Last week, Maryland filed a counter-claim against the ACC for $157 million, asserting that the ACC and certain of its member schools "contacted a Big Ten university in an attempt by the ACC to recruit at least two Big Ten schools to leave the Big Ten and join the ACC" which Maryland goes on to argue constitute "illegal, retaliatory, and anti-competitive conduct (that) threatens irreparable harm to Maryland and Maryland's student-athletes, student and alumni fan base, faculty, athletic competitiveness and reputation."

If Maryland wants to suckle at the teet of a new sugar mama/daddy, well, good riddance to bad rubbish (and kudos to Coach K who pointed out that "if they really were Duke's or UNC's rival they wouldn't be leaving the ACC"). But, Maryland should man-up and pay the exit fee that it voted for.

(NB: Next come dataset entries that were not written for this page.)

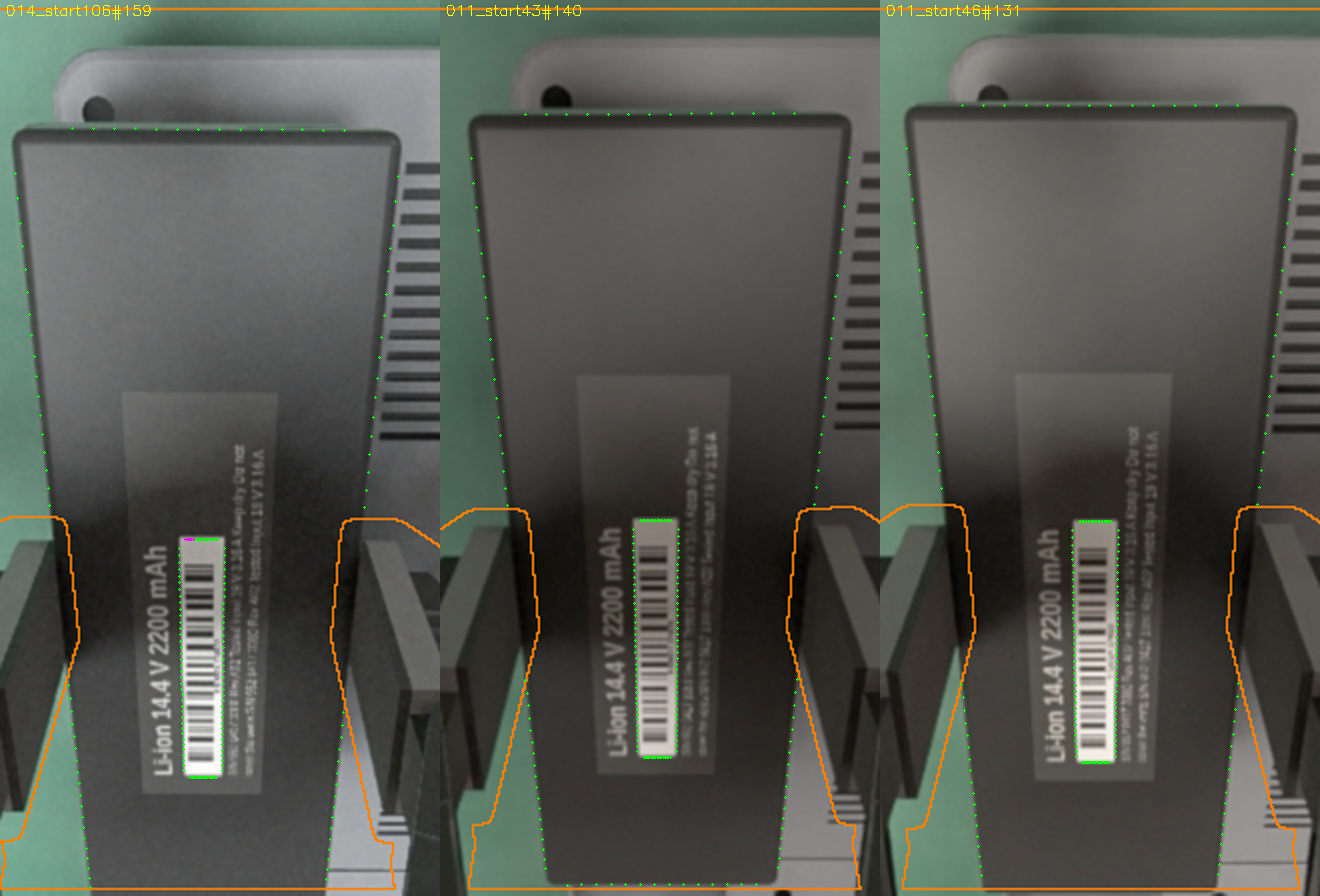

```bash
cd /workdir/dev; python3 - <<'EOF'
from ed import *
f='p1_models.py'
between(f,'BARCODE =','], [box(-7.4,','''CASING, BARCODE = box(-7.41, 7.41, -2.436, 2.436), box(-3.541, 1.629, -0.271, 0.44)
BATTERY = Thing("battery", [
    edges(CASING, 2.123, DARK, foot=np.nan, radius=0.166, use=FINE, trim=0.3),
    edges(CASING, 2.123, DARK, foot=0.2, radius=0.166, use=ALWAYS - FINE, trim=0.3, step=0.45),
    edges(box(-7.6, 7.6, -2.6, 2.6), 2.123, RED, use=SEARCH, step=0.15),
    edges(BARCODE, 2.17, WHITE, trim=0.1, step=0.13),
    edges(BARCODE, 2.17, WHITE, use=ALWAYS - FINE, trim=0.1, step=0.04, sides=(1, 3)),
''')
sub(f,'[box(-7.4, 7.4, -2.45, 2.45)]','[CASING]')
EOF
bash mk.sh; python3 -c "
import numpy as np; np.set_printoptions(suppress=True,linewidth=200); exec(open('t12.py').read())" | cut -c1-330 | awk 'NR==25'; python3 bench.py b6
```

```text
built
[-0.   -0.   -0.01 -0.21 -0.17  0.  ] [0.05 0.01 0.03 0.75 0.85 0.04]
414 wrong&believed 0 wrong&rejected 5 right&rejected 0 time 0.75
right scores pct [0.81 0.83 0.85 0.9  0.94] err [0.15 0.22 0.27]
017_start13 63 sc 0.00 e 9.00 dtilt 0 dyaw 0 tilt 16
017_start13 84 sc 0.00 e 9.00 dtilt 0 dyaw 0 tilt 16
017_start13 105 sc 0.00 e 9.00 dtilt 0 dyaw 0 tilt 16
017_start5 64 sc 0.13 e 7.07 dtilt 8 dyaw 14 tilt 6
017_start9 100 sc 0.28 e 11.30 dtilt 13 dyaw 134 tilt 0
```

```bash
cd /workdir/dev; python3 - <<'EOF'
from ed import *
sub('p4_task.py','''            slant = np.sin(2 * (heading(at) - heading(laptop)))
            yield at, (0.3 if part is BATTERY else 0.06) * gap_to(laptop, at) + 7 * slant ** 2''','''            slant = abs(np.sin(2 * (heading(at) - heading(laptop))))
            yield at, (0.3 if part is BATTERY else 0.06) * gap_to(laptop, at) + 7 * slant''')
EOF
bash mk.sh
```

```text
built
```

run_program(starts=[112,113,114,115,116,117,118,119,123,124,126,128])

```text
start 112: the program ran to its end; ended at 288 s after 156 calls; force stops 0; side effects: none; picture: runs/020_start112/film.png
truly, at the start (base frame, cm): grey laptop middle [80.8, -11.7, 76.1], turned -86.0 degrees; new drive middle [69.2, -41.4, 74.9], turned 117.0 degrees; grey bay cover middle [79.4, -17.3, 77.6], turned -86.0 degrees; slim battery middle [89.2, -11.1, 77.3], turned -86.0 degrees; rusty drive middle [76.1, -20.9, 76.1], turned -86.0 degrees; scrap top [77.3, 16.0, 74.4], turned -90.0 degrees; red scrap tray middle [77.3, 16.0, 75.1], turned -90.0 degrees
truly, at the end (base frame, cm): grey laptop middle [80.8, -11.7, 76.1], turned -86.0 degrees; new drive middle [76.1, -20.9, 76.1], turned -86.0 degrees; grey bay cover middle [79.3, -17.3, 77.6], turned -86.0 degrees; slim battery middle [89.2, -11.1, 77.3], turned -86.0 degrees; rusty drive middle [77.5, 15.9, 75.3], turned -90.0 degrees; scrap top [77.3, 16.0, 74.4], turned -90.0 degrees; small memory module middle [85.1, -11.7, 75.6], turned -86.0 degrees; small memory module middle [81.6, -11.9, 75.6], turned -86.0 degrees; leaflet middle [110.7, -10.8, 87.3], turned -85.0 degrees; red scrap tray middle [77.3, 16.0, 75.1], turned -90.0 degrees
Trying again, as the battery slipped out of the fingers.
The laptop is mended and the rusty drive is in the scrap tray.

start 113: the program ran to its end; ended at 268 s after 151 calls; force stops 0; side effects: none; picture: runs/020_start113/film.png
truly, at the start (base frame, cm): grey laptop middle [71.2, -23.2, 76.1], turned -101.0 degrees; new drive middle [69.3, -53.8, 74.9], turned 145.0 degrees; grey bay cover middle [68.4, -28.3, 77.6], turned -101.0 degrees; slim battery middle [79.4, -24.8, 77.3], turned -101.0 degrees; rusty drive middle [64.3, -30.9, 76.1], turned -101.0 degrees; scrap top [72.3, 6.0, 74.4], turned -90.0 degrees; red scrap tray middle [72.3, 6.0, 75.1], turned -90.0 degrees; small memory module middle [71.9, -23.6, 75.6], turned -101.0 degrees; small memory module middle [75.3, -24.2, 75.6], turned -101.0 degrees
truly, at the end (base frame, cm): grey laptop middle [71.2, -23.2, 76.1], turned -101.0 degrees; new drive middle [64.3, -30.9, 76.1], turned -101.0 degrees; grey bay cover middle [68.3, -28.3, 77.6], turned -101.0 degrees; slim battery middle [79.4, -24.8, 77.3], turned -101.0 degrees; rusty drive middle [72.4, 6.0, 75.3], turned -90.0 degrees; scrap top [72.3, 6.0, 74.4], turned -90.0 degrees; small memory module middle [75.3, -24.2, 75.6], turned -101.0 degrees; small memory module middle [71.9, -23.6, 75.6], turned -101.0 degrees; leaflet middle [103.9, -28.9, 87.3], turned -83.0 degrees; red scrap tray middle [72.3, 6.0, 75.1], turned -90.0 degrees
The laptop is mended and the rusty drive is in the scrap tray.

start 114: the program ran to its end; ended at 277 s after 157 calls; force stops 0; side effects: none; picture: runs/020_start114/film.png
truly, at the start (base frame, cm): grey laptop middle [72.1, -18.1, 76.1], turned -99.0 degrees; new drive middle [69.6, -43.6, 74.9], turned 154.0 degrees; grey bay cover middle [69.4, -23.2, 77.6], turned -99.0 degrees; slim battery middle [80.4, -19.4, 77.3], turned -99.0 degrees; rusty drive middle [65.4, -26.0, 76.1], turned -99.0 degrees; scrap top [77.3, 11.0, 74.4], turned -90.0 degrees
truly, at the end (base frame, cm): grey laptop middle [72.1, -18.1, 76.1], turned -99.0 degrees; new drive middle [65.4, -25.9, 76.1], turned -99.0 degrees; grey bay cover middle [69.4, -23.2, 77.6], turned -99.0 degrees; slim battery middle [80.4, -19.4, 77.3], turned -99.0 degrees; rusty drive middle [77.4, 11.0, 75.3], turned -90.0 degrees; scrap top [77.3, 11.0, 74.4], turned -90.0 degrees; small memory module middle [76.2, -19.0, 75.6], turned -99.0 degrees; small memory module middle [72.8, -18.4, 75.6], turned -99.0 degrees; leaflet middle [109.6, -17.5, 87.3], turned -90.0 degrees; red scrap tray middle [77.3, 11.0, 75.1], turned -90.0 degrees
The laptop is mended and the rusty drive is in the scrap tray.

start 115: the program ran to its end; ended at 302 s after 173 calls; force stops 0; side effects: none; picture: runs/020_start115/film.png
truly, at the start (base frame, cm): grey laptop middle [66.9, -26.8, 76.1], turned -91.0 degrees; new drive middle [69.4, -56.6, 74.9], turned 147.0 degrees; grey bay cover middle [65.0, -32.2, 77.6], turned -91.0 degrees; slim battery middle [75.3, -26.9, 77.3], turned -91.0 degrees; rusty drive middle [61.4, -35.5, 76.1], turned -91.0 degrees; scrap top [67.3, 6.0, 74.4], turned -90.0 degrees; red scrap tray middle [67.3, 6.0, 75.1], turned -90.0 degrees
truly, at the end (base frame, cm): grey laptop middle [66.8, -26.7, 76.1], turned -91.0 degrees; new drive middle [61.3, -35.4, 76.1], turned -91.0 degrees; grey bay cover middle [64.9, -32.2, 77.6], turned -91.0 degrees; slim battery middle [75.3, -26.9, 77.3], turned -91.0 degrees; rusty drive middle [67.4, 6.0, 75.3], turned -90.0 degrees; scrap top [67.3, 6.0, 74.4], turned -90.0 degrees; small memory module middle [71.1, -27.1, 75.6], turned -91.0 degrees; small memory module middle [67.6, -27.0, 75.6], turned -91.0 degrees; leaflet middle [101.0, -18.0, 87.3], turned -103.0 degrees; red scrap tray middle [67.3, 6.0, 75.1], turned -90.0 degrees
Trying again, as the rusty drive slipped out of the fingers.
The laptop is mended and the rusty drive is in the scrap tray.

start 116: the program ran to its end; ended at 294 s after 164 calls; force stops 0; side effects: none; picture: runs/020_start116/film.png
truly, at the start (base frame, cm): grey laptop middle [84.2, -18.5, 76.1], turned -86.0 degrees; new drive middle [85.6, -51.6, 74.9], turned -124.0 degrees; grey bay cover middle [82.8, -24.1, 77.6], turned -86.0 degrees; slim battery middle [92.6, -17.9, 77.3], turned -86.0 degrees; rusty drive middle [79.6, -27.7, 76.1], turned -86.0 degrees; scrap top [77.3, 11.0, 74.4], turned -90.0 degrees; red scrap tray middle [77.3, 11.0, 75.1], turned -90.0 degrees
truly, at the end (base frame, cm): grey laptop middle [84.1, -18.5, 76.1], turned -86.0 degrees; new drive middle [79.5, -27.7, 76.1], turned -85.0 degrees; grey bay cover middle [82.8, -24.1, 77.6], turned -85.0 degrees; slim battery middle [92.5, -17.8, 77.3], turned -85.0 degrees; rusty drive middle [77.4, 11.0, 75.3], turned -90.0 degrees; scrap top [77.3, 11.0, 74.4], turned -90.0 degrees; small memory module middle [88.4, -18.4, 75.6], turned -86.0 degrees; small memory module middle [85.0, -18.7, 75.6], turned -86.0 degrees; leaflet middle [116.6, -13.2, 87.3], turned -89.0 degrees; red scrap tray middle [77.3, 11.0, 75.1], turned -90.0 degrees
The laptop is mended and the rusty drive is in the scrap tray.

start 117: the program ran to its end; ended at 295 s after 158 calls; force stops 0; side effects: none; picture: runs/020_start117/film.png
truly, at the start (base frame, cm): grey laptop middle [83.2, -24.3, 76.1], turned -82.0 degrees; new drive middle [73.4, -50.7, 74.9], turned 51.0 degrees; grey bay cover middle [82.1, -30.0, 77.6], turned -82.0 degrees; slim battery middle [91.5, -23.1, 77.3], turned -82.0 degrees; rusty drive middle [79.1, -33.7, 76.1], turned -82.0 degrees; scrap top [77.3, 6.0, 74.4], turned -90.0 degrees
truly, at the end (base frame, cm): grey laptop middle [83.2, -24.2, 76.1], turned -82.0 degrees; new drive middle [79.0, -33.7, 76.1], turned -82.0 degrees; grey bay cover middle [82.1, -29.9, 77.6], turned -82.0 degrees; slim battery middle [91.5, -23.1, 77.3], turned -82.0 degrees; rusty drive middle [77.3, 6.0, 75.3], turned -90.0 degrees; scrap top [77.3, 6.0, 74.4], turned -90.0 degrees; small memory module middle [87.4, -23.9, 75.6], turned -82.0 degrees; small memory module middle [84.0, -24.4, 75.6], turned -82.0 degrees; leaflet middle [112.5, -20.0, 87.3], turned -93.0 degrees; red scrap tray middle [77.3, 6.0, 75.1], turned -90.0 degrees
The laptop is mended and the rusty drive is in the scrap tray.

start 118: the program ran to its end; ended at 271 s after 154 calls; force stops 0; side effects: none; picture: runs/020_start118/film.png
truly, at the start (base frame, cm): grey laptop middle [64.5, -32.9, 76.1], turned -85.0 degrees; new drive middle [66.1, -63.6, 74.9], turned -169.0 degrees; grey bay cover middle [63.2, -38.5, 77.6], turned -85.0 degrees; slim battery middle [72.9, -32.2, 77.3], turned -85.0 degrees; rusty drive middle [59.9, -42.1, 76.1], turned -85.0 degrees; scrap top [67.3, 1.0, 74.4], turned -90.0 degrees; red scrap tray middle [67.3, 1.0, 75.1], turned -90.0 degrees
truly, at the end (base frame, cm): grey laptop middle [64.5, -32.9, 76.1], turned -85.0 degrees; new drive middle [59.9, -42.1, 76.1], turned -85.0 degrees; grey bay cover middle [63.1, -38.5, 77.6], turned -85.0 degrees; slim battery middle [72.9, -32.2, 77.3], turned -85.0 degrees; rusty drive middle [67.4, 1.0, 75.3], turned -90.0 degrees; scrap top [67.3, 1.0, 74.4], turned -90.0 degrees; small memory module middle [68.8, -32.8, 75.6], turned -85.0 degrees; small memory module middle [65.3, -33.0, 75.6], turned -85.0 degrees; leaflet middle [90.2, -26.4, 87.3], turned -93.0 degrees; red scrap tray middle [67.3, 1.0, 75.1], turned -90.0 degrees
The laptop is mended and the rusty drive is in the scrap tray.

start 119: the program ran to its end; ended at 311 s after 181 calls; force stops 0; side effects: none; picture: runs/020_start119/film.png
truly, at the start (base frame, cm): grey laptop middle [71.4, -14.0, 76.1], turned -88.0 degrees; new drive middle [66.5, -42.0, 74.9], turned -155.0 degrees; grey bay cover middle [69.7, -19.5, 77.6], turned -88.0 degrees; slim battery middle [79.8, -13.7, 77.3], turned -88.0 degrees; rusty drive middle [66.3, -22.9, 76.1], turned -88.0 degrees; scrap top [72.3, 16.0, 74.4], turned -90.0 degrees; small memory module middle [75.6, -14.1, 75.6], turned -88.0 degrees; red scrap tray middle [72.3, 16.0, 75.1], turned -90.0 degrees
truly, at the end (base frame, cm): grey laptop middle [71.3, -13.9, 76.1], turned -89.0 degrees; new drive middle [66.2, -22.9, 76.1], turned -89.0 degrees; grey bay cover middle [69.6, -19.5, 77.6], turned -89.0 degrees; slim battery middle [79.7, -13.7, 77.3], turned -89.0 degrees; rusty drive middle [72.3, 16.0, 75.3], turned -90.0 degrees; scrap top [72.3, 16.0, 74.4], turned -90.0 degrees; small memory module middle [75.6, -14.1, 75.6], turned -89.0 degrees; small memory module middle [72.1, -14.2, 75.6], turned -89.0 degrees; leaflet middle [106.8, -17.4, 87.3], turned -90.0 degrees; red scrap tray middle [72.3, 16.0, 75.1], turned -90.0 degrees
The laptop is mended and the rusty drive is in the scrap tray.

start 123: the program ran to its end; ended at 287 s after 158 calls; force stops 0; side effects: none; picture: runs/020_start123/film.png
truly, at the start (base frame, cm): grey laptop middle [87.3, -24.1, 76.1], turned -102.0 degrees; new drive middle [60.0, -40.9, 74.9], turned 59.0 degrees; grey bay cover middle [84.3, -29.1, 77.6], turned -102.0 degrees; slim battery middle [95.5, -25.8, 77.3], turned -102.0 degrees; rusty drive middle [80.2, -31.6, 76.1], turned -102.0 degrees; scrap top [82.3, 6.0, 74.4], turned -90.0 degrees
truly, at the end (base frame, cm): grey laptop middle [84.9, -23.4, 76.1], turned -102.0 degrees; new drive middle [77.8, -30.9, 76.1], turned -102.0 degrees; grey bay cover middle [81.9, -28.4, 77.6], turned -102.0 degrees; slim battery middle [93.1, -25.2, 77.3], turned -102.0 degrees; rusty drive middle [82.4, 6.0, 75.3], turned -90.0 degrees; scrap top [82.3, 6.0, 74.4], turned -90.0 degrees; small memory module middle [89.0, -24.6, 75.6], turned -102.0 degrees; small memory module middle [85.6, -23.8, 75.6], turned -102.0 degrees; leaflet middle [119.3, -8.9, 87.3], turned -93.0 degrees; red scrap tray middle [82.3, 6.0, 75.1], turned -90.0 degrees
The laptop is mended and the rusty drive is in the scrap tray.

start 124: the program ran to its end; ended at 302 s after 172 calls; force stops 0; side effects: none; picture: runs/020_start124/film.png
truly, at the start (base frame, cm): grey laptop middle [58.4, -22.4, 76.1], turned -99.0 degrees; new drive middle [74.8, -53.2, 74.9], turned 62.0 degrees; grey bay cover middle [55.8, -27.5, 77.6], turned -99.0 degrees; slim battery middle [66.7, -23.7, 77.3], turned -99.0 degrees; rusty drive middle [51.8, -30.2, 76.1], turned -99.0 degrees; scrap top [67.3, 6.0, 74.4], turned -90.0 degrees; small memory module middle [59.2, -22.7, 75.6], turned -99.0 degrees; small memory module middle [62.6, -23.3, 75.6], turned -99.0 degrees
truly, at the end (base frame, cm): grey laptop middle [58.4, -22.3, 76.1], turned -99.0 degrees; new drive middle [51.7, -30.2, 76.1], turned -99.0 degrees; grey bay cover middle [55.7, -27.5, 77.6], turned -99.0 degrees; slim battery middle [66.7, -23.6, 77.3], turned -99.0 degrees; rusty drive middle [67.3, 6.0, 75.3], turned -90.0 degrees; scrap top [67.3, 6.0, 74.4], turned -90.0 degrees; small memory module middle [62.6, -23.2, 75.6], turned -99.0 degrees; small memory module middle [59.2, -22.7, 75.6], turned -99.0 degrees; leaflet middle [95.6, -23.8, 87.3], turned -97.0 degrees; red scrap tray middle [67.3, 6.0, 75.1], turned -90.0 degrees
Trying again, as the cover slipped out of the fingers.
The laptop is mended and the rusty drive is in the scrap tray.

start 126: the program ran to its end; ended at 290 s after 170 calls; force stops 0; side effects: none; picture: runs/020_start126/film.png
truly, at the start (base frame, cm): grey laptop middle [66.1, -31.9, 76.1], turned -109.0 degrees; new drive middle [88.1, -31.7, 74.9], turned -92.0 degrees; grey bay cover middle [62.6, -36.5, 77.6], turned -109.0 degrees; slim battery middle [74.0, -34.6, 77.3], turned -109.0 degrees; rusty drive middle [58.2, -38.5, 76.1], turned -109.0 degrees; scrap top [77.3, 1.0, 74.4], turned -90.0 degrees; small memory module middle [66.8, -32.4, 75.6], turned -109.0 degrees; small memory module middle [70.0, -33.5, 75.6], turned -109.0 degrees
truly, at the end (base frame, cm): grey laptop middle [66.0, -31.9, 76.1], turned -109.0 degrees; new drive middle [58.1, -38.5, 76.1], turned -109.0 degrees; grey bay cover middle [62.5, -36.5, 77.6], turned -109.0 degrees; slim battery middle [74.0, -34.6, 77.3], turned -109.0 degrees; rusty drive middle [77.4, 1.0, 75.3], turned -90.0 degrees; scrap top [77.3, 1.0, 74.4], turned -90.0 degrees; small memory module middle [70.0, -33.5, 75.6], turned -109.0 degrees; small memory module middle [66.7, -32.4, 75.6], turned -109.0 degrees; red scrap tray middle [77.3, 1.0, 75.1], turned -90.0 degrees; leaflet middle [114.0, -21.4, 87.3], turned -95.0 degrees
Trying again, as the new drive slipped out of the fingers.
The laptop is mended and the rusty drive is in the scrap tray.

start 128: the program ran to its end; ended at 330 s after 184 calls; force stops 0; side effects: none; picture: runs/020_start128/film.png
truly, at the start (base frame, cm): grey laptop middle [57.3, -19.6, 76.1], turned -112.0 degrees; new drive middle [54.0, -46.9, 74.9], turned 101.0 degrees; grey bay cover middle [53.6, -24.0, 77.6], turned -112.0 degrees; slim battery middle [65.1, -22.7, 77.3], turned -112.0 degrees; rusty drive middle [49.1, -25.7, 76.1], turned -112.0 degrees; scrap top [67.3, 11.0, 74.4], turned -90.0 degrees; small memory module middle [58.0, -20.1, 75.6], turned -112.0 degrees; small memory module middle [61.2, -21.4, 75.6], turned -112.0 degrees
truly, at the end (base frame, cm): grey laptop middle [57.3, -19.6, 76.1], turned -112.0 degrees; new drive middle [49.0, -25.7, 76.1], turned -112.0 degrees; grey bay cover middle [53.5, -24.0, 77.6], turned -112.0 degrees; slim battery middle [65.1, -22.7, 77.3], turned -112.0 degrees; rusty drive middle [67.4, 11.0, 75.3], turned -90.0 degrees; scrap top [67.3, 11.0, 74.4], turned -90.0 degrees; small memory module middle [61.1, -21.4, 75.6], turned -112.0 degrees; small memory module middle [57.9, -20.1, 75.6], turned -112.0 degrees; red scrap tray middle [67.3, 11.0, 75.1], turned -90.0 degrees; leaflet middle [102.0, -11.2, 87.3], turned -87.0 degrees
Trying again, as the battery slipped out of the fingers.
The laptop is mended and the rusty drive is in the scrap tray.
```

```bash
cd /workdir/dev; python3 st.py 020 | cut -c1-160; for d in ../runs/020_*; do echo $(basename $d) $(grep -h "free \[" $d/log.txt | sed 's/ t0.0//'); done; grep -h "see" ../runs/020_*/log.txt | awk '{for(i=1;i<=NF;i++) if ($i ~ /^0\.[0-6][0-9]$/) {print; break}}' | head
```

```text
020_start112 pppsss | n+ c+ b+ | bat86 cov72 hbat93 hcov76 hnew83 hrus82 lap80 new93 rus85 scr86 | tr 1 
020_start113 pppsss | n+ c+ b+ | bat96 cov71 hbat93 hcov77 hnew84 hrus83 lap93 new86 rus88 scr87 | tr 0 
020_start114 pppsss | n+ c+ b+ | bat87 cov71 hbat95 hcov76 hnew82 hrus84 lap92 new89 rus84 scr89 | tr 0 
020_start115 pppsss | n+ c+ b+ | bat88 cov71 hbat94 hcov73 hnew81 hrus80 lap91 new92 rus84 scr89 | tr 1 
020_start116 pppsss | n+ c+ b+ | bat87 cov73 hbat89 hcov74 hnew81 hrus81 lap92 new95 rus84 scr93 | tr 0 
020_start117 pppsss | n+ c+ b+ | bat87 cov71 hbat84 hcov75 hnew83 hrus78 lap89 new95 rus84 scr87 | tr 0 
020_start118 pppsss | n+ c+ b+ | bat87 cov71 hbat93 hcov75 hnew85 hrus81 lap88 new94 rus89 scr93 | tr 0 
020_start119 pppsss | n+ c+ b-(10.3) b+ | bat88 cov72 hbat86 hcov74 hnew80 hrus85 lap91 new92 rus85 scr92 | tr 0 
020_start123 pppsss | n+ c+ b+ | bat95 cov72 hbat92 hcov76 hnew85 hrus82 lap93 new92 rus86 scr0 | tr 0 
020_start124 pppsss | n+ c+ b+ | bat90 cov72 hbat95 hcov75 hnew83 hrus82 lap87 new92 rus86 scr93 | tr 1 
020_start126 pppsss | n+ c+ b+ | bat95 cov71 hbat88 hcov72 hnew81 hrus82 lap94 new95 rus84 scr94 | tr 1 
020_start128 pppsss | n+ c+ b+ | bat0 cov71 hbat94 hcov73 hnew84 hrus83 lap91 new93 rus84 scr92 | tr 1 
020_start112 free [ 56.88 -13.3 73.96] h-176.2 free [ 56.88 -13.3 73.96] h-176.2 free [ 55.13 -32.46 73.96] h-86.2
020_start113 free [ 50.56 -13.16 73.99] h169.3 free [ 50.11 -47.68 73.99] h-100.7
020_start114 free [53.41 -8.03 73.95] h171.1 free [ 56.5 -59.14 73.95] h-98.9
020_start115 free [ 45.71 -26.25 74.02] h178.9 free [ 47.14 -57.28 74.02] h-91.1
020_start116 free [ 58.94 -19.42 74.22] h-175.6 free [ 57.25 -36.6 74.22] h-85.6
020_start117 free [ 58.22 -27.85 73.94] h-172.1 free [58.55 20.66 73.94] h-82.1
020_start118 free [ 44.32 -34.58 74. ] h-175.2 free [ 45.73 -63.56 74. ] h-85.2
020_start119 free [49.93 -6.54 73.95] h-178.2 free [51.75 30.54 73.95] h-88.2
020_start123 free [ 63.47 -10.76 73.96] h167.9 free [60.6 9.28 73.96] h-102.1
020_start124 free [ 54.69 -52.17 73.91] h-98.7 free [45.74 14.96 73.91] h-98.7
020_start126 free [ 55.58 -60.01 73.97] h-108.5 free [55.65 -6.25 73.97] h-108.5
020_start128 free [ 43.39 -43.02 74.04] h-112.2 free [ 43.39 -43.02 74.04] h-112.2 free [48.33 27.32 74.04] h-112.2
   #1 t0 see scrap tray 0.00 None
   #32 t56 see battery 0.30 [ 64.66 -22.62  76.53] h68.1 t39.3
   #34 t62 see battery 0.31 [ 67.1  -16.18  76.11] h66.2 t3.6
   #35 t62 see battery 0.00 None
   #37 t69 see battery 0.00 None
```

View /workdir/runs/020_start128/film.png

Like most selfish parents, Maryland is hiding behind the pretext of making a money grab for the sake of the kids. But, and like most NCAA institutions under the current unpaid labor/revenue non-sharing model, currently in place, pretext is all it is.

The real "anti-competitive conduct (that) threatens irreparable harm to Maryland and Maryland's student-athletes, student and alumni fan base, faculty, athletic competitiveness and reputation" isn't being carried-out by the ACC. It's being done by Maryland, to Maryland, for Maryland's sake; for the money.

That is - the added time away from classes for its student-athletes, and inaccessibility to away games for Maryland's student and alumni fan base, not to mention the will-be lack of athletic competitiveness of Maryland's football team in the Big Ten, are all directly attributable to Maryland's self-made/inflicted choice to leave the ACC to compete in a (football-rich/driven) league with teams as far west as Minnesota.

Maryland chose to leave. Maryland is choosing to strain it's student-athletes and alienate its fan base by having the bulk of its away games in locations only accessible by lengthy flights rather than by road trips.

The silver lining for ACC fans may be that the ACC will get the last laugh when Maryland, whether it ultimately is adjudged to have to pay the $52 million exit fee or not, is forced by its new lover/sugar daddy to spend e.g. $125 million of its new revenues to construct a hockey arena because, well, hockey is big in the Big Ten, too.